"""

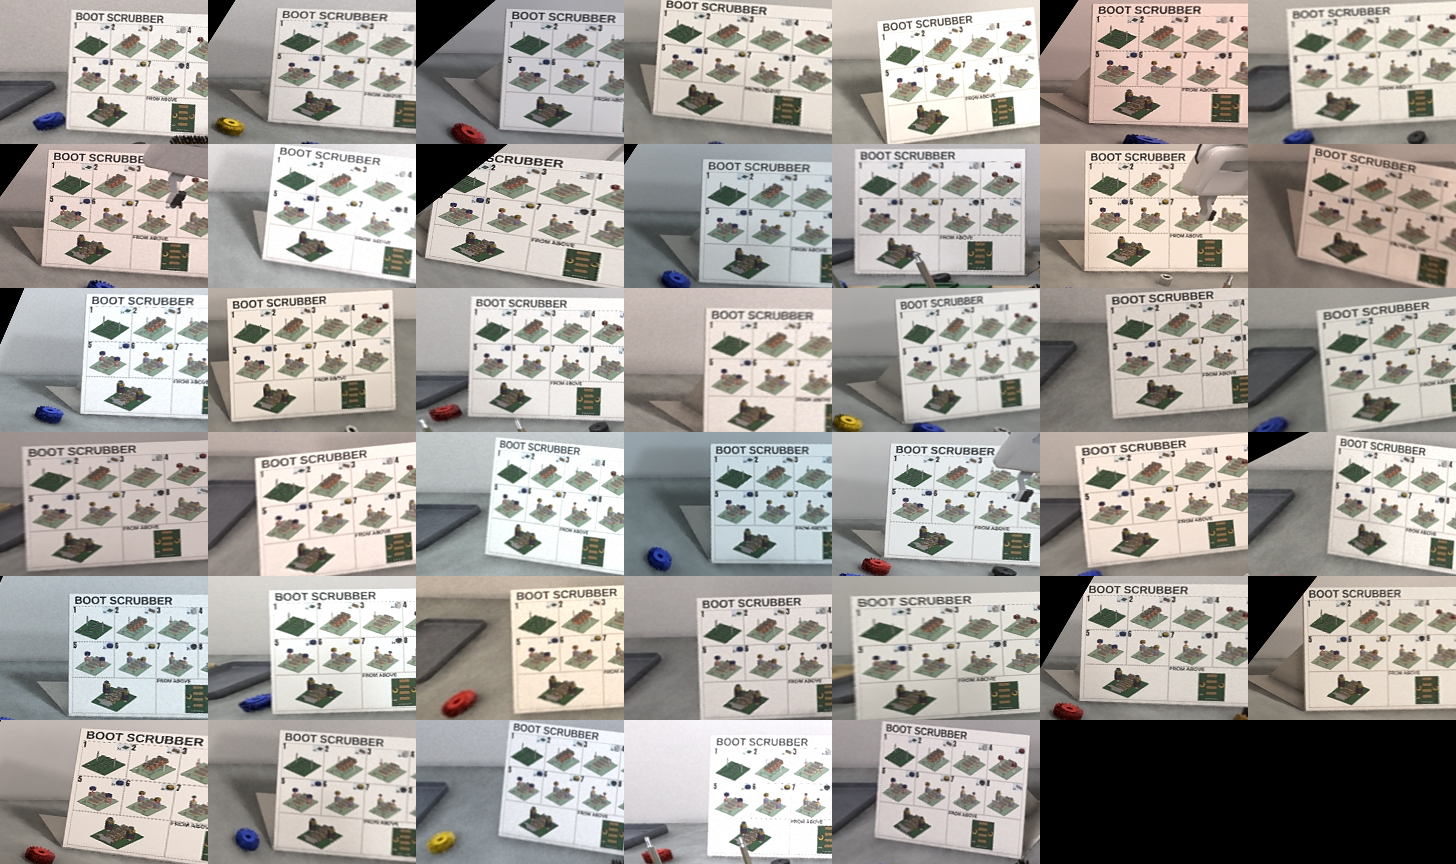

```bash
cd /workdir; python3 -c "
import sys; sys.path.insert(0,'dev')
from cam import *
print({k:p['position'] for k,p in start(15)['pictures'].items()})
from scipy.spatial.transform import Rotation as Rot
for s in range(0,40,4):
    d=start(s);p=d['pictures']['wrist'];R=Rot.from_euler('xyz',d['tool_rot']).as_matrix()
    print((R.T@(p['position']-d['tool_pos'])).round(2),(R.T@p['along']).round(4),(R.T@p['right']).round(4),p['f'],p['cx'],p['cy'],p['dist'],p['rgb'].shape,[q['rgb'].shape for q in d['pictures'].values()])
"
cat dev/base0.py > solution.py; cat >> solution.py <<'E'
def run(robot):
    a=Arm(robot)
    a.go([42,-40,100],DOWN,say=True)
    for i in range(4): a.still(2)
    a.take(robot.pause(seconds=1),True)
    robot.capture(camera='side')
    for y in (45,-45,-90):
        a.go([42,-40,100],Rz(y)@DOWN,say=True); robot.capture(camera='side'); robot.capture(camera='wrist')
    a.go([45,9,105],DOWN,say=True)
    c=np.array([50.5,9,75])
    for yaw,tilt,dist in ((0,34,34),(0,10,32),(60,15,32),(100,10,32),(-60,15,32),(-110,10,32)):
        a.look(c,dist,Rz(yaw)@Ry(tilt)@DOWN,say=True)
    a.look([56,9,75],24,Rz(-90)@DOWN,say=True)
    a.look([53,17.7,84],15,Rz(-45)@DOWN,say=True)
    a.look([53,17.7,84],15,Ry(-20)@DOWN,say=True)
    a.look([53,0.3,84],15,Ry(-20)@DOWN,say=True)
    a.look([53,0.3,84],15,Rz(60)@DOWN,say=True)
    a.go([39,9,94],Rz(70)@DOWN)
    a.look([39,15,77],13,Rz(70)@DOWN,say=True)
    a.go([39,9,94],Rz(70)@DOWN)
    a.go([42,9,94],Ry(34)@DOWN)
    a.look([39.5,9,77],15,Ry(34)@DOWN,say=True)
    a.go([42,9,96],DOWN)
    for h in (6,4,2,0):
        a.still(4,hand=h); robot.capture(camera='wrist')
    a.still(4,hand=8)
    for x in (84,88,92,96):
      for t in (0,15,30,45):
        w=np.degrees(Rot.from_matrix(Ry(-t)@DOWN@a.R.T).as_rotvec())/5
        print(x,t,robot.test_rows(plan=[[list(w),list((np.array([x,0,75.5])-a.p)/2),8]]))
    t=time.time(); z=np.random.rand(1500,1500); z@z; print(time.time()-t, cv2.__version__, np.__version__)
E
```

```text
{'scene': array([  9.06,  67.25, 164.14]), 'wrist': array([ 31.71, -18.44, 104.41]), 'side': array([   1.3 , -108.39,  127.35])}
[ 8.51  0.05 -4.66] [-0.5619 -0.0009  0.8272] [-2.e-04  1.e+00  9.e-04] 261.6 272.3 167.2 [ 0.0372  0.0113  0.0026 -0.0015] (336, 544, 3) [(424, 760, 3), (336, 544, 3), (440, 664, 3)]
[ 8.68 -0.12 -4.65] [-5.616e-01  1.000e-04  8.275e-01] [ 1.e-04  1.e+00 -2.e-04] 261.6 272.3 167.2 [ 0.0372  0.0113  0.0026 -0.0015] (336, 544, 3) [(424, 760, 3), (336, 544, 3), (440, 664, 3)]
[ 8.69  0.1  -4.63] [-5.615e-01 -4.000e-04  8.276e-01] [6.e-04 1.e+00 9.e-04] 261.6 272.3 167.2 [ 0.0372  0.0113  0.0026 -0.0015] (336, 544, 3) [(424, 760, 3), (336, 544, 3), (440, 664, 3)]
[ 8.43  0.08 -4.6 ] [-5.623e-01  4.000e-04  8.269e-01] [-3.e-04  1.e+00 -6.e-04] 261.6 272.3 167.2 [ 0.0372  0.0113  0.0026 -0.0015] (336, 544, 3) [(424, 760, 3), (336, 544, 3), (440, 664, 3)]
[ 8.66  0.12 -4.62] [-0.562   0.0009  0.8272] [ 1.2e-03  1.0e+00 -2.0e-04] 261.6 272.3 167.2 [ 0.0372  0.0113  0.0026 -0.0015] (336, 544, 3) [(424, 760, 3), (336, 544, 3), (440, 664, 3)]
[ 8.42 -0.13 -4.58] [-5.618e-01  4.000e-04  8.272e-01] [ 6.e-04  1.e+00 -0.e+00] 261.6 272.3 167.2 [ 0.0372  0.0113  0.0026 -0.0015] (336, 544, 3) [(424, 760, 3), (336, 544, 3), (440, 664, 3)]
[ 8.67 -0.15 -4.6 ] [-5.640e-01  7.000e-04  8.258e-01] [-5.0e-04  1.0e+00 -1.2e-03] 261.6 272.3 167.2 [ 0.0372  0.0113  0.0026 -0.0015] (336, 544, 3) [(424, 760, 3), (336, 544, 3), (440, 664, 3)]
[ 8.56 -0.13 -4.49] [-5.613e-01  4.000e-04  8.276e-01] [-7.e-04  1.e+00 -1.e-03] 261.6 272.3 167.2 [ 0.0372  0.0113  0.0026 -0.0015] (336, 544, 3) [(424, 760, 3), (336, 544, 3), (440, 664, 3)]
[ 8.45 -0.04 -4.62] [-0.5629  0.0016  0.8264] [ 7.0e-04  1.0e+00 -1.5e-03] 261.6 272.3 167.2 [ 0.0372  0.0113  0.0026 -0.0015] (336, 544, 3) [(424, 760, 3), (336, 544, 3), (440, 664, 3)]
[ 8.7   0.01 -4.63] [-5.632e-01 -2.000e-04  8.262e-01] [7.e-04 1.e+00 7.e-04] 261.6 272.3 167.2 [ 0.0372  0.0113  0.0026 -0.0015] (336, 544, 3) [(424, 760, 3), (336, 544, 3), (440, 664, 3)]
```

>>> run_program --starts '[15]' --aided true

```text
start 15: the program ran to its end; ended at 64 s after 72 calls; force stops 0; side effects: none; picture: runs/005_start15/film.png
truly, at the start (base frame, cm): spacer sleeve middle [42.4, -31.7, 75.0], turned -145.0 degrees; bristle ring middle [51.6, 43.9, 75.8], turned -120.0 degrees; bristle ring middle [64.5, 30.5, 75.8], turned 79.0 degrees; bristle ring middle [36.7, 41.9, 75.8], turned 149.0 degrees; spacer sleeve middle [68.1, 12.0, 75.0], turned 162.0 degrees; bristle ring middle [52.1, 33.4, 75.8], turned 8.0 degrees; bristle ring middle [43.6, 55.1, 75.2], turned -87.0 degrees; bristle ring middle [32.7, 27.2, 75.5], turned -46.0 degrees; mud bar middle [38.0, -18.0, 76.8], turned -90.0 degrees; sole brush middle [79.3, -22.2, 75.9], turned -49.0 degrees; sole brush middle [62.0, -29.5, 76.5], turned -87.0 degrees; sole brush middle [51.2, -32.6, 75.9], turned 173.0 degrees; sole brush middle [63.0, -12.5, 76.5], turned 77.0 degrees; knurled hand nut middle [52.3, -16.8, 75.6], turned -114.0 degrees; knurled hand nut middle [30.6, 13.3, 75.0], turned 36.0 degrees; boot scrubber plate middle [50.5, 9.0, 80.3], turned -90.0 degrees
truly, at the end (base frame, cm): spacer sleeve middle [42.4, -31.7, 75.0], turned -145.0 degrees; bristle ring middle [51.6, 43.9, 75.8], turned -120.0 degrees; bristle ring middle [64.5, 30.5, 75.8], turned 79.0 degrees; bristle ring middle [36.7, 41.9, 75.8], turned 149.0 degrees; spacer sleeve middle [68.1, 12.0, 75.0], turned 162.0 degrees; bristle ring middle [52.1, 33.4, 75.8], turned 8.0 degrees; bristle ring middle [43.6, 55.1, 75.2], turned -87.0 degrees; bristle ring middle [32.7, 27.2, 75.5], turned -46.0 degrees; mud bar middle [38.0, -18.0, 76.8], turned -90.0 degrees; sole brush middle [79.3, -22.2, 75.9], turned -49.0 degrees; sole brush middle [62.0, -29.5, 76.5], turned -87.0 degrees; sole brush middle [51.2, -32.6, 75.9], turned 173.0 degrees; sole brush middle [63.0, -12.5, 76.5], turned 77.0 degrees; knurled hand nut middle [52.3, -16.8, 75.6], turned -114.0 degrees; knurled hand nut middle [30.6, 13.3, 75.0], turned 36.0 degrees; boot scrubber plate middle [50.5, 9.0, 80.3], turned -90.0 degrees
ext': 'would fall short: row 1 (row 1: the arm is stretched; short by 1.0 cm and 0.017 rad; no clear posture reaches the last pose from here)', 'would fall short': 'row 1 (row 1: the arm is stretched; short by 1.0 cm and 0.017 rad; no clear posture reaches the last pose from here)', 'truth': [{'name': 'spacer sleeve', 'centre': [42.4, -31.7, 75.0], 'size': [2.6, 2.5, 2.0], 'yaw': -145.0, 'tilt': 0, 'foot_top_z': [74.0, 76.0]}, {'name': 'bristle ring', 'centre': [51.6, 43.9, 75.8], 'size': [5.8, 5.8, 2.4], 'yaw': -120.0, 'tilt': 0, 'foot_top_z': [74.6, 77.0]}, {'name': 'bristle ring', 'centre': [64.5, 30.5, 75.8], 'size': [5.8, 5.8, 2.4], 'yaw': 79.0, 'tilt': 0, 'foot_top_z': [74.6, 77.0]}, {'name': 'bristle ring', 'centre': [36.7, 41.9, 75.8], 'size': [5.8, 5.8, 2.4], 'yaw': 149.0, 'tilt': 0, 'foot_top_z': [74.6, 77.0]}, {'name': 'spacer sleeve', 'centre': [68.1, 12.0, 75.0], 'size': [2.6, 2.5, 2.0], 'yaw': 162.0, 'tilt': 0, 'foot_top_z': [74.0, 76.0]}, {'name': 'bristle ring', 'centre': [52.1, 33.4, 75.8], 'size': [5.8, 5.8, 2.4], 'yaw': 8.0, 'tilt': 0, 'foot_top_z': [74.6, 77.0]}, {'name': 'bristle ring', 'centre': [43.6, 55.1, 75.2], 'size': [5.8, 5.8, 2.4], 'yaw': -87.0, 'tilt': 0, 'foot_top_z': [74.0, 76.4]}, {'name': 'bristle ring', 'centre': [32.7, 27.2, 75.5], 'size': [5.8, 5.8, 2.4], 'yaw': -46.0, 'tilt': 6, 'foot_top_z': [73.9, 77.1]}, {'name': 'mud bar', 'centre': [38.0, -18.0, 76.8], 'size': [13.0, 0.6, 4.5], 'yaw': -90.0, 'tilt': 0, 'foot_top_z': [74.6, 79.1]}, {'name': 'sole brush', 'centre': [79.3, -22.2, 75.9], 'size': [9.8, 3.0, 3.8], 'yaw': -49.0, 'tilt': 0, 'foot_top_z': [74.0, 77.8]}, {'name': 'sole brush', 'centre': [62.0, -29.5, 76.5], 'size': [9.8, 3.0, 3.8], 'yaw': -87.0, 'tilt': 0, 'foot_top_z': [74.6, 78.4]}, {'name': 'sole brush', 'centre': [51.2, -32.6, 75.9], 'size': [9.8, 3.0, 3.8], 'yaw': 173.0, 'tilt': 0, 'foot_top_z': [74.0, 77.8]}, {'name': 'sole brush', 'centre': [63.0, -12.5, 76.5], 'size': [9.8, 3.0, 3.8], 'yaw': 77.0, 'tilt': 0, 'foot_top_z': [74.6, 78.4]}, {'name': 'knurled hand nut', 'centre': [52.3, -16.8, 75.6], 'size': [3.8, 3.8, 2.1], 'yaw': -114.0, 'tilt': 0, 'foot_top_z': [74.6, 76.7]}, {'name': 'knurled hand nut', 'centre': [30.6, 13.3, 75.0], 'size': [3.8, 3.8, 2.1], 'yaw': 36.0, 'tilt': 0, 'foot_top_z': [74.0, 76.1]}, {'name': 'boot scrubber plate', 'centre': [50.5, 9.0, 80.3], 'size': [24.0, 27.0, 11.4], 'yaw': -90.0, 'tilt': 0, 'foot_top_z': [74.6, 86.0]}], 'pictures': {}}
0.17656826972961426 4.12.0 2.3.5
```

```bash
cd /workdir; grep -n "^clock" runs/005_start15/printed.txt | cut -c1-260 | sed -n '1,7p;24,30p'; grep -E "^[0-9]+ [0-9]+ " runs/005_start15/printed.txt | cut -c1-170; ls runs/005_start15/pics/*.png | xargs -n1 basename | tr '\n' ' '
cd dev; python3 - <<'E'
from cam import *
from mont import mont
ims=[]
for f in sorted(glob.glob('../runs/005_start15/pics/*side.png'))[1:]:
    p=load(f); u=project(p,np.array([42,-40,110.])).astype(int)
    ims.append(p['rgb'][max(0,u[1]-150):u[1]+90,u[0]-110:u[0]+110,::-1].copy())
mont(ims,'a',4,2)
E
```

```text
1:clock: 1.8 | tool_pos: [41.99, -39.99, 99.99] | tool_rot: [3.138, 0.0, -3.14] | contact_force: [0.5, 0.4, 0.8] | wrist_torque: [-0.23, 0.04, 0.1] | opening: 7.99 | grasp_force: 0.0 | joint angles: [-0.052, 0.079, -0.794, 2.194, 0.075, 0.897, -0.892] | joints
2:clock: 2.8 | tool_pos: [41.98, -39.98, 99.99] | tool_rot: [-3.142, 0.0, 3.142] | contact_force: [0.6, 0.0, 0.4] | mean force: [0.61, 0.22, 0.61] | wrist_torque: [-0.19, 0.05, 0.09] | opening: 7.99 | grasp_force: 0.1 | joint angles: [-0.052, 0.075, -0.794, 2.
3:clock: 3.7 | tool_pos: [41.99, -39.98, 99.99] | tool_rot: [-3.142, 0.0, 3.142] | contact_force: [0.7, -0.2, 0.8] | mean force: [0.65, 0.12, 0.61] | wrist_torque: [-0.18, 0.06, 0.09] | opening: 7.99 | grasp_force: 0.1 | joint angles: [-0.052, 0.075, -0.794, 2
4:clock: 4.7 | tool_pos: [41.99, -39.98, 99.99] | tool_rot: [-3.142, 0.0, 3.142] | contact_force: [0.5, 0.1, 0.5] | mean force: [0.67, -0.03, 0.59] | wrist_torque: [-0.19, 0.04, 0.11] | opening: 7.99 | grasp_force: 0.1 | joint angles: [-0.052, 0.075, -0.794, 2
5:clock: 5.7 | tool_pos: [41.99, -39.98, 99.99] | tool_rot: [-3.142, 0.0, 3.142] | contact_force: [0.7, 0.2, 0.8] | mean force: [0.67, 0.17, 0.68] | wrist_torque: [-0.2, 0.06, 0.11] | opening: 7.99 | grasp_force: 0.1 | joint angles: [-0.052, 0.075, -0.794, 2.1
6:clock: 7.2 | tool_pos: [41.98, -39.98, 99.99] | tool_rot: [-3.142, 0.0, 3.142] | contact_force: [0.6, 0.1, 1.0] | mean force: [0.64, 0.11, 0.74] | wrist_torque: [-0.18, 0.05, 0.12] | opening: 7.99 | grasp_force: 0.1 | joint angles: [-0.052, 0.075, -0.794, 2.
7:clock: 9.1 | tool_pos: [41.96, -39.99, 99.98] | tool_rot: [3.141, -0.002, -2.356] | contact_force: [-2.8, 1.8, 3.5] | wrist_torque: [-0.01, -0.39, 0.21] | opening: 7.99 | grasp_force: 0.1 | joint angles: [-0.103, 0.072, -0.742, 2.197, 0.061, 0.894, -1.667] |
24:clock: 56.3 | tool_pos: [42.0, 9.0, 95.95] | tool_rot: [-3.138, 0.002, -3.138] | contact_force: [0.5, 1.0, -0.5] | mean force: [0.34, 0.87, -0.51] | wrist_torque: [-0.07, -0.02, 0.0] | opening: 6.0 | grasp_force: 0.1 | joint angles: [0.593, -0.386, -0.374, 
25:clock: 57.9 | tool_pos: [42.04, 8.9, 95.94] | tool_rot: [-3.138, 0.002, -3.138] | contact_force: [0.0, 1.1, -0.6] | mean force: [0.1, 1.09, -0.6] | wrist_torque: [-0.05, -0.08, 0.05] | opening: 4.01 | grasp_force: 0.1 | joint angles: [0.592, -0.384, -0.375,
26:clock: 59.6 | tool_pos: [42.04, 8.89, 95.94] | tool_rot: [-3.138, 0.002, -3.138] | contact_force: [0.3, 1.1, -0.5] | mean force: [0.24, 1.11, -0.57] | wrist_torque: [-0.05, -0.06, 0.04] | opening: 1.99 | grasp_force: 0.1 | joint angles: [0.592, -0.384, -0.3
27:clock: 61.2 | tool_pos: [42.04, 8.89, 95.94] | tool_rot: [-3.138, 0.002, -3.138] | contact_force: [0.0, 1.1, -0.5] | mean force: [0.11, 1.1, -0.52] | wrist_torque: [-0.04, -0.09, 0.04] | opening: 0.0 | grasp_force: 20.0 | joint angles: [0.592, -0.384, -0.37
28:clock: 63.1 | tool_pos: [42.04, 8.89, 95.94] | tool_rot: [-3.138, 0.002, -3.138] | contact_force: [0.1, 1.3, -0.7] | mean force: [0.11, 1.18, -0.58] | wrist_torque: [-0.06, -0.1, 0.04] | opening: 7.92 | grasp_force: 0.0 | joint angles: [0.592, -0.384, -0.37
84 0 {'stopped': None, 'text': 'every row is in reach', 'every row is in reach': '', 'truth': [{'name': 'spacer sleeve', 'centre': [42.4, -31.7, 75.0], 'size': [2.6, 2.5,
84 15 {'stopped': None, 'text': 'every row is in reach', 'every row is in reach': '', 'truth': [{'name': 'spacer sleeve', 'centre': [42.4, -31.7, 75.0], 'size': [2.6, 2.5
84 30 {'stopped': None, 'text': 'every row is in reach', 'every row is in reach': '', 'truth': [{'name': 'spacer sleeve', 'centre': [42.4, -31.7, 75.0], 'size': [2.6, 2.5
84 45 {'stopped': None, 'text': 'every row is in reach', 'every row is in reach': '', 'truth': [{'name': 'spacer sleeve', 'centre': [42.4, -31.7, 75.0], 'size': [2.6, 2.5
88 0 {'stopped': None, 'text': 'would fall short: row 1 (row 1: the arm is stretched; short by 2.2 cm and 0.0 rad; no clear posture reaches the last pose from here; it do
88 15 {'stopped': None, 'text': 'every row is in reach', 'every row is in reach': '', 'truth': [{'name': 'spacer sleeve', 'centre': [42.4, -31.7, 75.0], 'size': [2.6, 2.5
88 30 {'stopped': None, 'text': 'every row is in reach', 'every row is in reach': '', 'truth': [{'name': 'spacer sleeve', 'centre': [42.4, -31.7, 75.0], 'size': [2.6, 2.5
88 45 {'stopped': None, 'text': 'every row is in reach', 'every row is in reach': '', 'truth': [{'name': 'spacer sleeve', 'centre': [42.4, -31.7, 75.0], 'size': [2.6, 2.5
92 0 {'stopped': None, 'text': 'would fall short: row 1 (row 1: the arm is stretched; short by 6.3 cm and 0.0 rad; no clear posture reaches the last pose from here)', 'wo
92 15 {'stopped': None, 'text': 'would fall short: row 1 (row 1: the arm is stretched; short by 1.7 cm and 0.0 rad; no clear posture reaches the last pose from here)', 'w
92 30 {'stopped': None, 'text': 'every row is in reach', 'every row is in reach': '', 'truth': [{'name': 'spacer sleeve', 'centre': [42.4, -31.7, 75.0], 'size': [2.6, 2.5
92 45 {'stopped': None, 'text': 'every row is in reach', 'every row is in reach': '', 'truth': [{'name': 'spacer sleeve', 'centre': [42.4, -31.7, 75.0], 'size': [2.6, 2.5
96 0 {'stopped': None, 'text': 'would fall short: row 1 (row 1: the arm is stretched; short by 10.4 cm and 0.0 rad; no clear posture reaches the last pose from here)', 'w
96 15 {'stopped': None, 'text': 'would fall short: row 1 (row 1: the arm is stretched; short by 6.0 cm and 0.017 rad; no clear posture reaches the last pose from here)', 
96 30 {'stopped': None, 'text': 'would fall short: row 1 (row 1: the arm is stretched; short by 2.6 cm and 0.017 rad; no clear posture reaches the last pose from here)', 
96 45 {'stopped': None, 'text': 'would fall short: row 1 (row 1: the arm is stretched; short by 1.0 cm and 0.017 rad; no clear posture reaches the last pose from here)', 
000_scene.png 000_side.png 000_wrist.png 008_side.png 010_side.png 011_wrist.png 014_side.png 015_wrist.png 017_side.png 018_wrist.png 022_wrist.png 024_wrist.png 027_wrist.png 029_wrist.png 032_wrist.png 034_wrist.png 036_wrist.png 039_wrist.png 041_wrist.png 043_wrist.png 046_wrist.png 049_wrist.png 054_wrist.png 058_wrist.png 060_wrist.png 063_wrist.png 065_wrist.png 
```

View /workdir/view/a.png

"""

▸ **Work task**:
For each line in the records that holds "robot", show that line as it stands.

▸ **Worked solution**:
def run(robot):
    a=Arm(robot)
    a.take(robot.pause(seconds=1),True)
    robot.capture(camera='side')
        a.go([42,-40,100],Rz(y)@DOWN,say=True); robot.capture(camera='side'); robot.capture(camera='wrist')
        a.still(4,hand=h); robot.capture(camera='wrist')
        print(x,t,robot.test_rows(plan=[[list(w),list((np.array([x,0,75.5])-a.p)/2),8]]))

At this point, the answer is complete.